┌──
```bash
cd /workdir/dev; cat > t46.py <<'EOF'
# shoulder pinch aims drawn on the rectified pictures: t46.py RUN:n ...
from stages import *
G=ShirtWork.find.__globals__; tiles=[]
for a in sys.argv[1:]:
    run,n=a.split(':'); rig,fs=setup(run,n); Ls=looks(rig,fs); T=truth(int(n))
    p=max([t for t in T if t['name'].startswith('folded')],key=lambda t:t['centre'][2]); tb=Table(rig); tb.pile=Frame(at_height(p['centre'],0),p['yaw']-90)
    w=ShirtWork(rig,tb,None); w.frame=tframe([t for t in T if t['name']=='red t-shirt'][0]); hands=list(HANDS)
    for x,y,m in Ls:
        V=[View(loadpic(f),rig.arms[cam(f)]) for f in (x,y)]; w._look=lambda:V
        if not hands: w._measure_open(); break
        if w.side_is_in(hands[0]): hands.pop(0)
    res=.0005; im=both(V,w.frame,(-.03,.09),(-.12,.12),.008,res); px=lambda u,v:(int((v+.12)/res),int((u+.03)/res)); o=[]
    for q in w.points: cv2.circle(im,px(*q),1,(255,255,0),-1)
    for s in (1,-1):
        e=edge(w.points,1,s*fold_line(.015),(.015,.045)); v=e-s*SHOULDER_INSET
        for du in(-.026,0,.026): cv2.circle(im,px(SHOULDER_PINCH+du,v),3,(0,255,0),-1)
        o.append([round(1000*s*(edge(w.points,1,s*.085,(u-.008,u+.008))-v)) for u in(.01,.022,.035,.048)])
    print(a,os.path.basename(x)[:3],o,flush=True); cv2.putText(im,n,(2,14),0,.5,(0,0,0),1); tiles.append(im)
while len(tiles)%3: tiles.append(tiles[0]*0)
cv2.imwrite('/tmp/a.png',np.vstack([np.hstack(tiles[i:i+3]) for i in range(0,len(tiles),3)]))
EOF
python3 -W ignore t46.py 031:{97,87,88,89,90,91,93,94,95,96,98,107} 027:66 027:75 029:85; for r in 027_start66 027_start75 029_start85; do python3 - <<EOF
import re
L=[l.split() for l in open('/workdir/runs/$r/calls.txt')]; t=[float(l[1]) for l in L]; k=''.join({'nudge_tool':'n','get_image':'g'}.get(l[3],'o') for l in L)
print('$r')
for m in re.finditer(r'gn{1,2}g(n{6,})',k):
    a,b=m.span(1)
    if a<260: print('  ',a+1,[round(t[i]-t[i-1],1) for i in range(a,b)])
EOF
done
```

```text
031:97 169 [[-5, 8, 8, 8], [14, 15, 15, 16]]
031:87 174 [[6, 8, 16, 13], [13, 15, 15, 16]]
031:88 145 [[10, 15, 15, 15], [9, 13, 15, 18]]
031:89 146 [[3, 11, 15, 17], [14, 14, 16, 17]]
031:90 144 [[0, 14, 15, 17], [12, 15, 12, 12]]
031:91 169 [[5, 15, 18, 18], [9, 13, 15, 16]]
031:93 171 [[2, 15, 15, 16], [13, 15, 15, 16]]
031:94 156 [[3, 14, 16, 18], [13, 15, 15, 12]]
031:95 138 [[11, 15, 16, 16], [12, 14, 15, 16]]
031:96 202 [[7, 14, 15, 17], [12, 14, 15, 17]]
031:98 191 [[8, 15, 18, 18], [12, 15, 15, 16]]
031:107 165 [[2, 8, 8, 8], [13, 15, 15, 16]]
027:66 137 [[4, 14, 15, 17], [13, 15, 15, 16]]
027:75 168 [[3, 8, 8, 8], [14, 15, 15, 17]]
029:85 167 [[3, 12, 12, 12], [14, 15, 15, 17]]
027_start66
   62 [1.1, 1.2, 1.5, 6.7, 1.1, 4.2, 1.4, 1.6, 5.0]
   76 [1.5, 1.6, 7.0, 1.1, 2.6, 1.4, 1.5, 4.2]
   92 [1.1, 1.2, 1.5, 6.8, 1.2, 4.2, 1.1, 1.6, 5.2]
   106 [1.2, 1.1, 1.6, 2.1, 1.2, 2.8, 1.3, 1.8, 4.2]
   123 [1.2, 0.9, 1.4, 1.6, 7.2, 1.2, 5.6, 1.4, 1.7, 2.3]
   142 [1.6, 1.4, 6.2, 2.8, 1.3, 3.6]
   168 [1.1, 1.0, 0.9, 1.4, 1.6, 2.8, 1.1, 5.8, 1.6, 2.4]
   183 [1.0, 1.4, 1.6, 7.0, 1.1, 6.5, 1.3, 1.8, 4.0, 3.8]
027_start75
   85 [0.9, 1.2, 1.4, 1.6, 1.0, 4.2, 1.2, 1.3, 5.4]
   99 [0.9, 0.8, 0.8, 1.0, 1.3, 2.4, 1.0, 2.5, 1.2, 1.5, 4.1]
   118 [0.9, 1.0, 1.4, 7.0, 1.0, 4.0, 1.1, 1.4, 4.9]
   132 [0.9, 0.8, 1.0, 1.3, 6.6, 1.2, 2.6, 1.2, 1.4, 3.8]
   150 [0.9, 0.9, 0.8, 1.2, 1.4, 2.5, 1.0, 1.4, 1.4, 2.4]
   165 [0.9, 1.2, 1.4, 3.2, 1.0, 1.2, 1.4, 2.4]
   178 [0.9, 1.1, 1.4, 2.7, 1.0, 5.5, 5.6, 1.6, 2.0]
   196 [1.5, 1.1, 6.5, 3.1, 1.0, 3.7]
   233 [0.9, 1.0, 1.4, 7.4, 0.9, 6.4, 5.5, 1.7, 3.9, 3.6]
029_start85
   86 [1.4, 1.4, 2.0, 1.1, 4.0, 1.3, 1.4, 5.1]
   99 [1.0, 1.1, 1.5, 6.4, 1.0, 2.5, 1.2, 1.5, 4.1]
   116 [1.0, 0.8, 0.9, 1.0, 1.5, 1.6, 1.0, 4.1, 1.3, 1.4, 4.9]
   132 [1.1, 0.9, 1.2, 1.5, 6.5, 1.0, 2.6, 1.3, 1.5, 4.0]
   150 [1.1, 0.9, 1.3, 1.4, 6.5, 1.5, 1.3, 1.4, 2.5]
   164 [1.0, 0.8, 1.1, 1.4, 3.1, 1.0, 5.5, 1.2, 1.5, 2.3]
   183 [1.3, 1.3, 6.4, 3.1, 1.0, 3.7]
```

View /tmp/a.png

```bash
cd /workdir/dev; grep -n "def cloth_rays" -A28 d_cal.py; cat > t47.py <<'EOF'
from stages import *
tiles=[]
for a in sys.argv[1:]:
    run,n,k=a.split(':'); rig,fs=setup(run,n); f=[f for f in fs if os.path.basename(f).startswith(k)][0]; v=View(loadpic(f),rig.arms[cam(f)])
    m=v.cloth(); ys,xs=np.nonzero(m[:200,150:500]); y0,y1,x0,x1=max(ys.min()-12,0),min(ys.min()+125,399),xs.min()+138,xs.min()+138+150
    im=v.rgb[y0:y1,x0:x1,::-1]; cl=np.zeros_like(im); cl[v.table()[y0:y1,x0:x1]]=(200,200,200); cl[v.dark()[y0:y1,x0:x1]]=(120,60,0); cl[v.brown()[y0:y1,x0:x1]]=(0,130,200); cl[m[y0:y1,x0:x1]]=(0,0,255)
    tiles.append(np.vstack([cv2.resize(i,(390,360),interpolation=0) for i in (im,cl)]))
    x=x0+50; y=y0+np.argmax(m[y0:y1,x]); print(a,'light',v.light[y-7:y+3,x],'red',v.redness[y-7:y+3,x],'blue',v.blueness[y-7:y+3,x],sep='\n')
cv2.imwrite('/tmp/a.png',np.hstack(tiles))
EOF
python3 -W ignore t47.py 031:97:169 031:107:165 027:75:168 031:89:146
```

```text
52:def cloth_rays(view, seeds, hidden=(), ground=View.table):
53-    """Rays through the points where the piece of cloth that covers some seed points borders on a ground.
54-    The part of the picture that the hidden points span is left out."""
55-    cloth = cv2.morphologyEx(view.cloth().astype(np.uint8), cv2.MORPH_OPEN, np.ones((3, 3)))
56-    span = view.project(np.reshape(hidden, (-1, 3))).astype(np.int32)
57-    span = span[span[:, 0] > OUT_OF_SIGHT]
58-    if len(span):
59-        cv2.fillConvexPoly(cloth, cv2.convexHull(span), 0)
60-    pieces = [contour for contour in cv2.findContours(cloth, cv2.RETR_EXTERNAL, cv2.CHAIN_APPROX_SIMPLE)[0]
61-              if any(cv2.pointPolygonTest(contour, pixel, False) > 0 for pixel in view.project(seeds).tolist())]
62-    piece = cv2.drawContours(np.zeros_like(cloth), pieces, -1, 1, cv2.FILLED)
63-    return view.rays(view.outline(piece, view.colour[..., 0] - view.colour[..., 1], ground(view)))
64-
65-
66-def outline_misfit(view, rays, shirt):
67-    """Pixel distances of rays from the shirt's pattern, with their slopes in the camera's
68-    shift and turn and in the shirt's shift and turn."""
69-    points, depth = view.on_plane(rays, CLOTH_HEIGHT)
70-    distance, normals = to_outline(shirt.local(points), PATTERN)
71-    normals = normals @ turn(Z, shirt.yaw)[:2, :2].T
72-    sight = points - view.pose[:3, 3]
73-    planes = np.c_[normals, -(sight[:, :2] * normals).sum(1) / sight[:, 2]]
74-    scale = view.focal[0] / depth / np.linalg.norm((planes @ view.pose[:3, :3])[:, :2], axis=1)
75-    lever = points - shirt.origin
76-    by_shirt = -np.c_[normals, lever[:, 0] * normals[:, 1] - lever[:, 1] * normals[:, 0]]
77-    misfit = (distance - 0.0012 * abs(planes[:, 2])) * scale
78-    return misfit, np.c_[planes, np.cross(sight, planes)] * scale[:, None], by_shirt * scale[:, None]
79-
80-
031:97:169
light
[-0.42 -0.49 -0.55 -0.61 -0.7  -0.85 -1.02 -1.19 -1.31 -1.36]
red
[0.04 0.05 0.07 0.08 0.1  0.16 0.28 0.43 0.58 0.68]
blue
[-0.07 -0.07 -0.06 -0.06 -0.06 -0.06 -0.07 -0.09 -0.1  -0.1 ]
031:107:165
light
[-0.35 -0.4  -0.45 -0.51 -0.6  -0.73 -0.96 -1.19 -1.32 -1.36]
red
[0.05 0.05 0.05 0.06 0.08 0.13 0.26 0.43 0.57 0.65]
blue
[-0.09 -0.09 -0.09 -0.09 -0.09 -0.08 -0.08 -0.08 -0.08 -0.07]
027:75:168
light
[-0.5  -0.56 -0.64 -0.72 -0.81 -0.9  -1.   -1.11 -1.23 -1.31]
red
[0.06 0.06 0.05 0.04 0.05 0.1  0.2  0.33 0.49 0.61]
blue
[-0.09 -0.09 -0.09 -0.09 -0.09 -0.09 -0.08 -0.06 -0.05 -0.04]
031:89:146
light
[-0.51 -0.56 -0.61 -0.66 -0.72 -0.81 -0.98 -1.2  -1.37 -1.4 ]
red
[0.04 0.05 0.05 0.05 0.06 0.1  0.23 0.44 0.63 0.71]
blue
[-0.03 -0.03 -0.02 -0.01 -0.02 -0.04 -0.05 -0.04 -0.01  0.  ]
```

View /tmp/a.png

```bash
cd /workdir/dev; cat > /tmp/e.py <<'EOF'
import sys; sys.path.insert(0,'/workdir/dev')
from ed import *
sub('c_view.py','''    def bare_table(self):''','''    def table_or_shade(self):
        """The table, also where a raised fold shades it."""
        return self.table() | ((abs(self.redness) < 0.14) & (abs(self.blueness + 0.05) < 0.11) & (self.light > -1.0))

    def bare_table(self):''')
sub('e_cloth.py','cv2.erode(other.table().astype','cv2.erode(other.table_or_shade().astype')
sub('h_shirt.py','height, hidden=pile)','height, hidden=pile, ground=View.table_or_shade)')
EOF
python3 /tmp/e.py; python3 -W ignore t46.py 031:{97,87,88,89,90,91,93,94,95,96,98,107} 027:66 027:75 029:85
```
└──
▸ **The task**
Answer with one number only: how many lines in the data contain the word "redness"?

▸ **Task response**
2